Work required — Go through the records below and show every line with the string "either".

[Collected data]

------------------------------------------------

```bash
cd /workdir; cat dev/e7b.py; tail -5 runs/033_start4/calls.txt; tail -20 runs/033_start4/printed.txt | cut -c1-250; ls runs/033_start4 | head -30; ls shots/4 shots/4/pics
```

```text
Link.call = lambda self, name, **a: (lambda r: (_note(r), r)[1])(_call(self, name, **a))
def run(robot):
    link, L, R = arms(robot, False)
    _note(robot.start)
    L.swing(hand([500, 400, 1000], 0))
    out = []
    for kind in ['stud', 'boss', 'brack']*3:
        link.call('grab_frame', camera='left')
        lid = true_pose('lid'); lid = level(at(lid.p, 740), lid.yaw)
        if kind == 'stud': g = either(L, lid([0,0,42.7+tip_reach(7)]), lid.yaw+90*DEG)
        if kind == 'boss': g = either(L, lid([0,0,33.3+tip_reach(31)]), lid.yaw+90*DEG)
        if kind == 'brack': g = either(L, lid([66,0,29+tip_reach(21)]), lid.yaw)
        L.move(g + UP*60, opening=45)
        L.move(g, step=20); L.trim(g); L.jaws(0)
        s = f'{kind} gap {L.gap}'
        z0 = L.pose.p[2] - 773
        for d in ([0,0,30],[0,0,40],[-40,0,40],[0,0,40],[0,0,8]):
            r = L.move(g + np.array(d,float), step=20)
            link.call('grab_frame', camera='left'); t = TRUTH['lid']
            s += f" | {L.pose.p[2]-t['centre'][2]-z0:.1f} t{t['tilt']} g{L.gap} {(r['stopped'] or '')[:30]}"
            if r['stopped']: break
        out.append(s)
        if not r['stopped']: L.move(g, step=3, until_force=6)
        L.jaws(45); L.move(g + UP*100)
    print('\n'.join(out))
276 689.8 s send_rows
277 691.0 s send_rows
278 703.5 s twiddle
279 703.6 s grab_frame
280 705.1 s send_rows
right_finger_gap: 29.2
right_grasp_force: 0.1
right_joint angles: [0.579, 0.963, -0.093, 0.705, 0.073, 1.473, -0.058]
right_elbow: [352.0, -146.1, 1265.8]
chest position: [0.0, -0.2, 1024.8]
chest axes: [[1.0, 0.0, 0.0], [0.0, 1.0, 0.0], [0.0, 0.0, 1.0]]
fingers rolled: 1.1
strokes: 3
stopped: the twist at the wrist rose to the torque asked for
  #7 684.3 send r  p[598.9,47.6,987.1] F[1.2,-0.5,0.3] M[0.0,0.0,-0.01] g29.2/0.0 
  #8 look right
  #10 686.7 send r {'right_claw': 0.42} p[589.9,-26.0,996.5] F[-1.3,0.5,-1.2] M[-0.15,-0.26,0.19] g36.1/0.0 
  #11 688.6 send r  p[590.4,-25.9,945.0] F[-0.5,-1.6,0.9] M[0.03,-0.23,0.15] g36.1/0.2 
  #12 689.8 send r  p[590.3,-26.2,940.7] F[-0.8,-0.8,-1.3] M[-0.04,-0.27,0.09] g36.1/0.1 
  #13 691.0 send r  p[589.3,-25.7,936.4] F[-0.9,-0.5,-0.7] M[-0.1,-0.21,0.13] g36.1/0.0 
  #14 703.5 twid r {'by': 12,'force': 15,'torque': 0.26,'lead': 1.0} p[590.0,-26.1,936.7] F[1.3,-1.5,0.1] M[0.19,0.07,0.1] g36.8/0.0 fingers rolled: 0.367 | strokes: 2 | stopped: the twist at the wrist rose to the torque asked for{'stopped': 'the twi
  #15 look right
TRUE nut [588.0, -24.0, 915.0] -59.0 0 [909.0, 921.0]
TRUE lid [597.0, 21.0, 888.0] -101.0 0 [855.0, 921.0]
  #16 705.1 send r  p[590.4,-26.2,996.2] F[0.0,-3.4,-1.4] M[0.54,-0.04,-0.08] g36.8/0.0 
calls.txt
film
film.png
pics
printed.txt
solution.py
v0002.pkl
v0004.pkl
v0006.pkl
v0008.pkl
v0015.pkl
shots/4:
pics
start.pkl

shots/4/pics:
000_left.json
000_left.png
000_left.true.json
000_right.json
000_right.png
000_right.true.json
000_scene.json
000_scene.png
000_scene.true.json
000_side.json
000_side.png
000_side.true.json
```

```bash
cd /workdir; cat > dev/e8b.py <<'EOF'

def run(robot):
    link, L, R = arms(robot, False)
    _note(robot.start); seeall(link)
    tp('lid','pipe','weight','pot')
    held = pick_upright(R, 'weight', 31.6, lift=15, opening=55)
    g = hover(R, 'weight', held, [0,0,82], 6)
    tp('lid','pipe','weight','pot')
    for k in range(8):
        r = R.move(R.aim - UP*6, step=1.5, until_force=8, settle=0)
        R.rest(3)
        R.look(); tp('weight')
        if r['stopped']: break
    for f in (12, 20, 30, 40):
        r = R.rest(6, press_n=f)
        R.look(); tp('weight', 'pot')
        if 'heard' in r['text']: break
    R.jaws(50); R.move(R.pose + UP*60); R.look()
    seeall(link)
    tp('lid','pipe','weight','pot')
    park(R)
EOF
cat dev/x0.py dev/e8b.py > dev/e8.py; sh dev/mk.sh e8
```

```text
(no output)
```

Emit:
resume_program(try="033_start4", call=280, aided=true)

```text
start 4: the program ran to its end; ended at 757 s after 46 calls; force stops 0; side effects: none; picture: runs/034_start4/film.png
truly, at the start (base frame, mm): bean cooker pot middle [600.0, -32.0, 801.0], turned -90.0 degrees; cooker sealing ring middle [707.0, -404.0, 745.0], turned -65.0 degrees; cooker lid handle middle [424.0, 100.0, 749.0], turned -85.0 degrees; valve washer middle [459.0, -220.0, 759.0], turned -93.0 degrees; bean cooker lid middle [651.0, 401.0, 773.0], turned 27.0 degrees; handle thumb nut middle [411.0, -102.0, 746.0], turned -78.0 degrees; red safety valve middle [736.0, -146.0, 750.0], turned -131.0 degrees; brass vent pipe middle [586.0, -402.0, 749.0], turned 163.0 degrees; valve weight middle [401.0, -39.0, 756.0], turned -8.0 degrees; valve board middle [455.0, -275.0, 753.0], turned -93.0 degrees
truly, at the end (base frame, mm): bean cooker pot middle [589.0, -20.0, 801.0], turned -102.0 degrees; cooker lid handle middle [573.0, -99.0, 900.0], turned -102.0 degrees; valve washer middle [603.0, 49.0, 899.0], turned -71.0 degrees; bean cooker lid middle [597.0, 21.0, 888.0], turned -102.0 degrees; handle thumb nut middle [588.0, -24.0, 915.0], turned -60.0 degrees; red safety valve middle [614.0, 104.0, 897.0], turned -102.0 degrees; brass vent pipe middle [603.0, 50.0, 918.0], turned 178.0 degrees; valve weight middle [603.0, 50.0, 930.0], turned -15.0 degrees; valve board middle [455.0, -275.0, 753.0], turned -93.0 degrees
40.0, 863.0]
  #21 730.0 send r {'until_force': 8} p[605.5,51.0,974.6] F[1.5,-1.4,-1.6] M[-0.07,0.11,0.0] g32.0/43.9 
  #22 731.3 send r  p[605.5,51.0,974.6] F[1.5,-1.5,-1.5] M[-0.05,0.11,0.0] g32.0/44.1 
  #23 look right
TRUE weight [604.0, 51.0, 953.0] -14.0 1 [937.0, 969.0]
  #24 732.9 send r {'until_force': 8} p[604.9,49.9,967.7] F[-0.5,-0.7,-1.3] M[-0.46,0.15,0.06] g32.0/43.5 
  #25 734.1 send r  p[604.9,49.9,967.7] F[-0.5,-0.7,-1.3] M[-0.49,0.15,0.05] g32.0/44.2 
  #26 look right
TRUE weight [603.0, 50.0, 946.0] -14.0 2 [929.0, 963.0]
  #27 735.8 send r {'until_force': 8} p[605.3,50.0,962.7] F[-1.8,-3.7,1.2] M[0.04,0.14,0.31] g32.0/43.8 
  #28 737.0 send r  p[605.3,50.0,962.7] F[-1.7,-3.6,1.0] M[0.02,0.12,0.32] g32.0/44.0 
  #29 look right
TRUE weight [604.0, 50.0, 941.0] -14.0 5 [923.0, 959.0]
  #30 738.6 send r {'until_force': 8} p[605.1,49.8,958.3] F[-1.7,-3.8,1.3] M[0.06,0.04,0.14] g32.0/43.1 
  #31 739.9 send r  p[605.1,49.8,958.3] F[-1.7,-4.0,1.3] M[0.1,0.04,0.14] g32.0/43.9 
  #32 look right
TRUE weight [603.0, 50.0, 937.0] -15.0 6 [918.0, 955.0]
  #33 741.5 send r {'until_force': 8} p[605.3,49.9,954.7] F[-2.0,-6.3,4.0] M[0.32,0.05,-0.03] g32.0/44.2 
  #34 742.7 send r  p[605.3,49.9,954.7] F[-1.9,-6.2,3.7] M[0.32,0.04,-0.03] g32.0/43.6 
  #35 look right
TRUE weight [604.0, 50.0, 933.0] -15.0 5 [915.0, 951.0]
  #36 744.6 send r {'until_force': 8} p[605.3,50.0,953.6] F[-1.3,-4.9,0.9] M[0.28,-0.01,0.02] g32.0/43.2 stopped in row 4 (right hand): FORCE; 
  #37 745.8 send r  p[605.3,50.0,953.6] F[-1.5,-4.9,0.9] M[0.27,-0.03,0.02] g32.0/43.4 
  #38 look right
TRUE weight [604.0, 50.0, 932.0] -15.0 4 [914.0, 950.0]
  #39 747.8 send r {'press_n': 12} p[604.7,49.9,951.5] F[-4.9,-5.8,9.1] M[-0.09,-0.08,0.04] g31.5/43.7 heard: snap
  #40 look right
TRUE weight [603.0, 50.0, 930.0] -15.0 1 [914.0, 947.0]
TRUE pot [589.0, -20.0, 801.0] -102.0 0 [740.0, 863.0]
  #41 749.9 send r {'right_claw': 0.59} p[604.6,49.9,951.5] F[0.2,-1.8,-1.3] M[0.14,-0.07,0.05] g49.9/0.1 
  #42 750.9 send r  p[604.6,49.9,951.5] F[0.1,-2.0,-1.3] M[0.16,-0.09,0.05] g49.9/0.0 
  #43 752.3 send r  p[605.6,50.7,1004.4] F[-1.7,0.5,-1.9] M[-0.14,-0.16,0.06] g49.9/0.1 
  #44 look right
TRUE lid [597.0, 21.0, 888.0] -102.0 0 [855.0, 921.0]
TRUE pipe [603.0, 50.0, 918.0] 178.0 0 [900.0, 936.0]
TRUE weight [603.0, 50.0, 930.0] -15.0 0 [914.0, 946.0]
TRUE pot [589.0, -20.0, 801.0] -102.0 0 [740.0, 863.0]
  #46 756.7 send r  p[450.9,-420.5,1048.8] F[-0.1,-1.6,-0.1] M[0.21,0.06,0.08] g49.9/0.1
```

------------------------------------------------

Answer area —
        if kind == 'stud': g = either(L, lid([0,0,42.7+tip_reach(7)]), lid.yaw+90*DEG)
        if kind == 'boss': g = either(L, lid([0,0,33.3+tip_reach(31)]), lid.yaw+90*DEG)
        if kind == 'brack': g = either(L, lid([66,0,29+tip_reach(21)]), lid.yaw)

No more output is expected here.